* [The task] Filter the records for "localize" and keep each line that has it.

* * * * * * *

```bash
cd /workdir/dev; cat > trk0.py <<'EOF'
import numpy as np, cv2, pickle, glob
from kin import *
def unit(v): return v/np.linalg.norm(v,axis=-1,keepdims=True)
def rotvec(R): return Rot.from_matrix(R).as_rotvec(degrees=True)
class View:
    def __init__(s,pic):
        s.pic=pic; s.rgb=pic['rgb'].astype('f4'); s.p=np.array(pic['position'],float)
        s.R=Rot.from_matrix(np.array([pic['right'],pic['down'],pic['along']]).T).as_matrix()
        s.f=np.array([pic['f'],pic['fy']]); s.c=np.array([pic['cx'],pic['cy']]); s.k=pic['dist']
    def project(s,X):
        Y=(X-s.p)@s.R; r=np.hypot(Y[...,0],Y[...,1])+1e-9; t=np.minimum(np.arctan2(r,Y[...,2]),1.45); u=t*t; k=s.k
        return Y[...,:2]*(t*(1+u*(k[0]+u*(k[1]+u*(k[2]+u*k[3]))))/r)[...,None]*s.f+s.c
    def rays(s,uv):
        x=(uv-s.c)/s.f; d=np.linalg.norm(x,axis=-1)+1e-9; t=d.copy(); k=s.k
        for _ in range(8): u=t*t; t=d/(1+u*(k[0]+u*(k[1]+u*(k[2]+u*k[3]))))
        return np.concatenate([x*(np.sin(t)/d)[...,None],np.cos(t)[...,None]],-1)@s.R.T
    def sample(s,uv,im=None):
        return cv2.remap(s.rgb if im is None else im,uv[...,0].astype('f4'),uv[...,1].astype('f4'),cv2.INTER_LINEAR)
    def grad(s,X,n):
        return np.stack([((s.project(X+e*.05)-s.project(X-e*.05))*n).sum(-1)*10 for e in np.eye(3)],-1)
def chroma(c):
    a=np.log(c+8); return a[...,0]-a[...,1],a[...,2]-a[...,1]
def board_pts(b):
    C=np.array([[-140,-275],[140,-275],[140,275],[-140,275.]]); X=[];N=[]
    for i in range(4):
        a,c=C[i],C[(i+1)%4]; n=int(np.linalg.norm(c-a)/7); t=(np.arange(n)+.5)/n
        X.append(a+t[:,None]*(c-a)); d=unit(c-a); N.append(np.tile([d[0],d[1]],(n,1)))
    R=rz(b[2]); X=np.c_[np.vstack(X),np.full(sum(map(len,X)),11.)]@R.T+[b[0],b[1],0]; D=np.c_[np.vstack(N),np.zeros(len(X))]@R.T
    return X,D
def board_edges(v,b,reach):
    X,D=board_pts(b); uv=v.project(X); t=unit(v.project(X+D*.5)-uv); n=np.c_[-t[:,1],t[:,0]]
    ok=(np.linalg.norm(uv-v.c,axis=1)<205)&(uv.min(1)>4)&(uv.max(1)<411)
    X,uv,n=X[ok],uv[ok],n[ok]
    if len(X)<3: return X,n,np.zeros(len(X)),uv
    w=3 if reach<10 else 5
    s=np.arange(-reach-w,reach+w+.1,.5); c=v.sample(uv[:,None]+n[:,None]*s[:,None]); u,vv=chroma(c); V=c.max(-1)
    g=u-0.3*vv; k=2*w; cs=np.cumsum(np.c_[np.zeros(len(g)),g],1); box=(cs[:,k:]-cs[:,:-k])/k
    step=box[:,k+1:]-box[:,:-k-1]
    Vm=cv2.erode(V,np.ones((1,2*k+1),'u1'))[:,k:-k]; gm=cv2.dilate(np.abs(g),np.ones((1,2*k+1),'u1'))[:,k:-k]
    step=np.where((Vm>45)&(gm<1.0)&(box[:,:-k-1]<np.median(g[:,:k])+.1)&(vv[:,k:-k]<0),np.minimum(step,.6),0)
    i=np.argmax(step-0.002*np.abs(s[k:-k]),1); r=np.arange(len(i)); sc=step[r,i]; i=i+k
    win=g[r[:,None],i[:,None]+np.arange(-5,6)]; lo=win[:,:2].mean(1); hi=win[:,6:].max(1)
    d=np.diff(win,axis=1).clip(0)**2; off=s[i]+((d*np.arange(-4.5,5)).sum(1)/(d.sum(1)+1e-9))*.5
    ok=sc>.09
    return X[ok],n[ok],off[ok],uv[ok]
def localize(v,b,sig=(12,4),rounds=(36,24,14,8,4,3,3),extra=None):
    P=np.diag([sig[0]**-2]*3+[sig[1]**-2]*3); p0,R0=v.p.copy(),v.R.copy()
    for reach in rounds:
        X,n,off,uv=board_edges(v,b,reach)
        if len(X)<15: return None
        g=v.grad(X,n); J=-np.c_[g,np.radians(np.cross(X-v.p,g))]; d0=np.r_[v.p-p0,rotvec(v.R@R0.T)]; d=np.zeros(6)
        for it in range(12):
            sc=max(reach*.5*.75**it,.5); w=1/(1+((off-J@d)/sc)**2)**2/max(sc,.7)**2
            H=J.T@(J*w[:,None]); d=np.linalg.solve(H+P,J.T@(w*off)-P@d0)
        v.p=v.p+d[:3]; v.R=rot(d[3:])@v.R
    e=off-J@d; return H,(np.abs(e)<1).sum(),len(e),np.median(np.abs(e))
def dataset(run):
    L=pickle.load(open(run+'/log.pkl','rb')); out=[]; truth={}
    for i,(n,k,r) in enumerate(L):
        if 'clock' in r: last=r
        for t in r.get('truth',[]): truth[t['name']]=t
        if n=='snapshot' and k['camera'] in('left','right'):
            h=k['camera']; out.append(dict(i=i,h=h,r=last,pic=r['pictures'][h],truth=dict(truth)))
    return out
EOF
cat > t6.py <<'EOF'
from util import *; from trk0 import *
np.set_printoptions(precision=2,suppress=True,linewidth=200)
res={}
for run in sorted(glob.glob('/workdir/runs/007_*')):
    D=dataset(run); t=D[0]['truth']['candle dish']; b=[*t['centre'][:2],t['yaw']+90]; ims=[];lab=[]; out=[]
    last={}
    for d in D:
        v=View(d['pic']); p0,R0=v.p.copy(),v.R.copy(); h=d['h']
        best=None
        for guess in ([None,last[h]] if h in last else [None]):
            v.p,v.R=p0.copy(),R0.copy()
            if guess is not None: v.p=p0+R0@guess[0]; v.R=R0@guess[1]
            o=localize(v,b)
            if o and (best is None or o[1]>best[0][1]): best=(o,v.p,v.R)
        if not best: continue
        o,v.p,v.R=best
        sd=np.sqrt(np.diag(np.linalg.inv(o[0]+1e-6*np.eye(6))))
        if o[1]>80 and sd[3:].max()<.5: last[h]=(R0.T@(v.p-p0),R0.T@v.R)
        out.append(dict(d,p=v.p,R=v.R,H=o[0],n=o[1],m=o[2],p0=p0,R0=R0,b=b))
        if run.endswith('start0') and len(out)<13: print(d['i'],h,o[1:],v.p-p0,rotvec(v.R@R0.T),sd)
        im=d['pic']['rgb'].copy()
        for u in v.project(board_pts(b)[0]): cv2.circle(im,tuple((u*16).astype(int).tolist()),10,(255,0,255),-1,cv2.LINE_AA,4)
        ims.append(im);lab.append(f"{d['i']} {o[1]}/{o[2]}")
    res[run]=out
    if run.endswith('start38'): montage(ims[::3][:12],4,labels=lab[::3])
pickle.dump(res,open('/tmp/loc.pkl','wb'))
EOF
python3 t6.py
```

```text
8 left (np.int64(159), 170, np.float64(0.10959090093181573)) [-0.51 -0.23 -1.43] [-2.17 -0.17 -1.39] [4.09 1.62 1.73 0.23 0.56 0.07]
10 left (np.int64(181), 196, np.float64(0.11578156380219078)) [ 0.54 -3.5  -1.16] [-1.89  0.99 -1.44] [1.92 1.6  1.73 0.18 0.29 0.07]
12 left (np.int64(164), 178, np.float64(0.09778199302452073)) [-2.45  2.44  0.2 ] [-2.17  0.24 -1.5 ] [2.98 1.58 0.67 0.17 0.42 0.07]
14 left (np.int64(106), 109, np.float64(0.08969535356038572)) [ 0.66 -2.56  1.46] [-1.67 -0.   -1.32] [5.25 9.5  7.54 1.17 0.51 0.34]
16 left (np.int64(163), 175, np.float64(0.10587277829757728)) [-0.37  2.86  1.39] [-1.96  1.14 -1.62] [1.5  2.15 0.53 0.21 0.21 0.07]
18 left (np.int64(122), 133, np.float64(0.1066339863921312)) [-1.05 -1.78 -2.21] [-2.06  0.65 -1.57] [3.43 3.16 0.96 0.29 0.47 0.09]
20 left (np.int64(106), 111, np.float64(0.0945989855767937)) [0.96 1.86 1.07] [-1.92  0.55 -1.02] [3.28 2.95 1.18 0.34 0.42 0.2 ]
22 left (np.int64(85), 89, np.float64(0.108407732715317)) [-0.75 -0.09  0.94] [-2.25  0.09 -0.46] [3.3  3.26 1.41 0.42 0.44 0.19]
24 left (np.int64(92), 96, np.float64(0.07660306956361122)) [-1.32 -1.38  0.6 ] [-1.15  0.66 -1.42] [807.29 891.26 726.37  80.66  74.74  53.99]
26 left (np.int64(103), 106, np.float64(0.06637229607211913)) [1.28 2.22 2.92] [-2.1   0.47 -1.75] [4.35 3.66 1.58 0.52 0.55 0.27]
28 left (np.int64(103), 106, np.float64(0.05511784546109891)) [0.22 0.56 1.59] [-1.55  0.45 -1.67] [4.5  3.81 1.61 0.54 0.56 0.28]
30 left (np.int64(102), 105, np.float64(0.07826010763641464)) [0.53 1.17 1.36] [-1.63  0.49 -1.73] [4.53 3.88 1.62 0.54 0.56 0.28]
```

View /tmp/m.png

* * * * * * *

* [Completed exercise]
def localize(v,b,sig=(12,4),rounds=(36,24,14,8,4,3,3),extra=None):
            o=localize(v,b)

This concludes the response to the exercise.